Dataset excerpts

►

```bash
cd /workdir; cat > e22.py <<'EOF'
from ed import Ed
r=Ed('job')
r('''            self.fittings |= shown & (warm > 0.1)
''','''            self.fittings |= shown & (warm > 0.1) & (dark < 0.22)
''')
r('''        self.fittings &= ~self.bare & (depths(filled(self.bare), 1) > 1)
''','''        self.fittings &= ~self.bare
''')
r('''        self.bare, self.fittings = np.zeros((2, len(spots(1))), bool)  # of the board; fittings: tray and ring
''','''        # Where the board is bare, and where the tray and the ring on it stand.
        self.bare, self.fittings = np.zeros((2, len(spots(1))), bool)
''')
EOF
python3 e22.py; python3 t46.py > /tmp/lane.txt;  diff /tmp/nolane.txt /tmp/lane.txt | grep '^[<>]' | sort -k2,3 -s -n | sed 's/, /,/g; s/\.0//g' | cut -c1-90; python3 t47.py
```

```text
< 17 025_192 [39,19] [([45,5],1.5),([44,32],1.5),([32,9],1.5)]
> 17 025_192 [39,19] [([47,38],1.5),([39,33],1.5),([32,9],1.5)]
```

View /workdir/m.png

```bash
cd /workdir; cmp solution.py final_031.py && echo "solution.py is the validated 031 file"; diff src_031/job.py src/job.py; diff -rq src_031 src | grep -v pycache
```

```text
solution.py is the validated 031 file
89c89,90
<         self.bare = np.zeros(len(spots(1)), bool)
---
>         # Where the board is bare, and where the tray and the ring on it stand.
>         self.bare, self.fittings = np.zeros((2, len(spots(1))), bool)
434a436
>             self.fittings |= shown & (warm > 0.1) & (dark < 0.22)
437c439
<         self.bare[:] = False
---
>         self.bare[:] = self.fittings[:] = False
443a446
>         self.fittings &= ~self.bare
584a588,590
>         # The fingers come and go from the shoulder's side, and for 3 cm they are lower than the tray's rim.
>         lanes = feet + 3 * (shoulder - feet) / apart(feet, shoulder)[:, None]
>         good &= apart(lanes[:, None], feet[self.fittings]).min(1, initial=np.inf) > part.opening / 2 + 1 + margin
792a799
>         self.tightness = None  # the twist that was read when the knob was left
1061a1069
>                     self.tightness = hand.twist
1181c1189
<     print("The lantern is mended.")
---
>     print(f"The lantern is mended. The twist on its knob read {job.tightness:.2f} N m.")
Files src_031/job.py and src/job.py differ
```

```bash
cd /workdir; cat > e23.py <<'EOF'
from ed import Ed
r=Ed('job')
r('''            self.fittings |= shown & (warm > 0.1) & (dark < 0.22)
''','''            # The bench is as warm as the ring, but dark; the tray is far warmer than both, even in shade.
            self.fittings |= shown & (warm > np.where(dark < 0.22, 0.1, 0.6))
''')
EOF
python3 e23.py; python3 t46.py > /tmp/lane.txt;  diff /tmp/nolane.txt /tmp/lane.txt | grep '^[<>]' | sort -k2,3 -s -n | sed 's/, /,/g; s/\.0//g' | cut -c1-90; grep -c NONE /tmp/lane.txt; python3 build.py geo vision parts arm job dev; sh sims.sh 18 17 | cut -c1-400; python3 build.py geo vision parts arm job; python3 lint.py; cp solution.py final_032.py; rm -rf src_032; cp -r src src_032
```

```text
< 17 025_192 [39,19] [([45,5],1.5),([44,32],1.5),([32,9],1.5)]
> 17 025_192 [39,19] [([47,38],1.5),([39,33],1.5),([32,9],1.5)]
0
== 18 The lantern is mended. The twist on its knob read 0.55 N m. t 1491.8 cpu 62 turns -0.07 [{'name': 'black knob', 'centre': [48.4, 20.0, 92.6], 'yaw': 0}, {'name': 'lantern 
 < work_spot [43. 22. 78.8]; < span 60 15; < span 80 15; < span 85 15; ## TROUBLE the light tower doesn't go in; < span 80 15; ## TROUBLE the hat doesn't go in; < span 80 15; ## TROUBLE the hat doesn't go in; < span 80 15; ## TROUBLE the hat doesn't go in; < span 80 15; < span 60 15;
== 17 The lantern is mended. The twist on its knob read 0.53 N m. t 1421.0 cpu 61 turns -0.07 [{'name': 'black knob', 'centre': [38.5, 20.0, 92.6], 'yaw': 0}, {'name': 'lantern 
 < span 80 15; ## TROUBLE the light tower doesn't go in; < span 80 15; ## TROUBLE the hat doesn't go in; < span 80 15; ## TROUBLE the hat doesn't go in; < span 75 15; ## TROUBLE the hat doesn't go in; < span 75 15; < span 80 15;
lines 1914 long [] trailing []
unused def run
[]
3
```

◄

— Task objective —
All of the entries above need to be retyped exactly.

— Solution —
```bash
cd /workdir; cat > e22.py <<'EOF'
from ed import Ed
r=Ed('job')
r('''            self.fittings |= shown & (warm > 0.1)
''','''            self.fittings |= shown & (warm > 0.1) & (dark < 0.22)
''')
r('''        self.fittings &= ~self.bare & (depths(filled(self.bare), 1) > 1)
''','''        self.fittings &= ~self.bare
''')
r('''        self.bare, self.fittings = np.zeros((2, len(spots(1))), bool)  # of the board; fittings: tray and ring
''','''        # Where the board is bare, and where the tray and the ring on it stand.
        self.bare, self.fittings = np.zeros((2, len(spots(1))), bool)
''')
EOF
python3 e22.py; python3 t46.py > /tmp/lane.txt;  diff /tmp/nolane.txt /tmp/lane.txt | grep '^[<>]' | sort -k2,3 -s -n | sed 's/, /,/g; s/\.0//g' | cut -c1-90; python3 t47.py
```

```text
< 17 025_192 [39,19] [([45,5],1.5),([44,32],1.5),([32,9],1.5)]
> 17 025_192 [39,19] [([47,38],1.5),([39,33],1.5),([32,9],1.5)]
```

View /workdir/m.png

```bash
cd /workdir; cmp solution.py final_031.py && echo "solution.py is the validated 031 file"; diff src_031/job.py src/job.py; diff -rq src_031 src | grep -v pycache
```

```text
solution.py is the validated 031 file
89c89,90
<         self.bare = np.zeros(len(spots(1)), bool)
---
>         # Where the board is bare, and where the tray and the ring on it stand.
>         self.bare, self.fittings = np.zeros((2, len(spots(1))), bool)
434a436
>             self.fittings |= shown & (warm > 0.1) & (dark < 0.22)
437c439
<         self.bare[:] = False
---
>         self.bare[:] = self.fittings[:] = False
443a446
>         self.fittings &= ~self.bare
584a588,590
>         # The fingers come and go from the shoulder's side, and for 3 cm they are lower than the tray's rim.
>         lanes = feet + 3 * (shoulder - feet) / apart(feet, shoulder)[:, None]
>         good &= apart(lanes[:, None], feet[self.fittings]).min(1, initial=np.inf) > part.opening / 2 + 1 + margin
792a799
>         self.tightness = None  # the twist that was read when the knob was left
1061a1069
>                     self.tightness = hand.twist
1181c1189
<     print("The lantern is mended.")
---
>     print(f"The lantern is mended. The twist on its knob read {job.tightness:.2f} N m.")
Files src_031/job.py and src/job.py differ
```

```bash
cd /workdir; cat > e23.py <<'EOF'
from ed import Ed
r=Ed('job')
r('''            self.fittings |= shown & (warm > 0.1) & (dark < 0.22)
''','''            # The bench is as warm as the ring, but dark; the tray is far warmer than both, even in shade.
            self.fittings |= shown & (warm > np.where(dark < 0.22, 0.1, 0.6))
''')
EOF
python3 e23.py; python3 t46.py > /tmp/lane.txt;  diff /tmp/nolane.txt /tmp/lane.txt | grep '^[<>]' | sort -k2,3 -s -n | sed 's/, /,/g; s/\.0//g' | cut -c1-90; grep -c NONE /tmp/lane.txt; python3 build.py geo vision parts arm job dev; sh sims.sh 18 17 | cut -c1-400; python3 build.py geo vision parts arm job; python3 lint.py; cp solution.py final_032.py; rm -rf src_032; cp -r src src_032
```

```text
< 17 025_192 [39,19] [([45,5],1.5),([44,32],1.5),([32,9],1.5)]
> 17 025_192 [39,19] [([47,38],1.5),([39,33],1.5),([32,9],1.5)]
0
== 18 The lantern is mended. The twist on its knob read 0.55 N m. t 1491.8 cpu 62 turns -0.07 [{'name': 'black knob', 'centre': [48.4, 20.0, 92.6], 'yaw': 0}, {'name': 'lantern 
 < work_spot [43. 22. 78.8]; < span 60 15; < span 80 15; < span 85 15; ## TROUBLE the light tower doesn't go in; < span 80 15; ## TROUBLE the hat doesn't go in; < span 80 15; ## TROUBLE the hat doesn't go in; < span 80 15; ## TROUBLE the hat doesn't go in; < span 80 15; < span 60 15;
== 17 The lantern is mended. The twist on its knob read 0.53 N m. t 1421.0 cpu 61 turns -0.07 [{'name': 'black knob', 'centre': [38.5, 20.0, 92.6], 'yaw': 0}, {'name': 'lantern 
 < span 80 15; ## TROUBLE the light tower doesn't go in; < span 80 15; ## TROUBLE the hat doesn't go in; < span 80 15; ## TROUBLE the hat doesn't go in; < span 75 15; ## TROUBLE the hat doesn't go in; < span 75 15; < span 80 15;
lines 1914 long [] trailing []
unused def run
[]
3
```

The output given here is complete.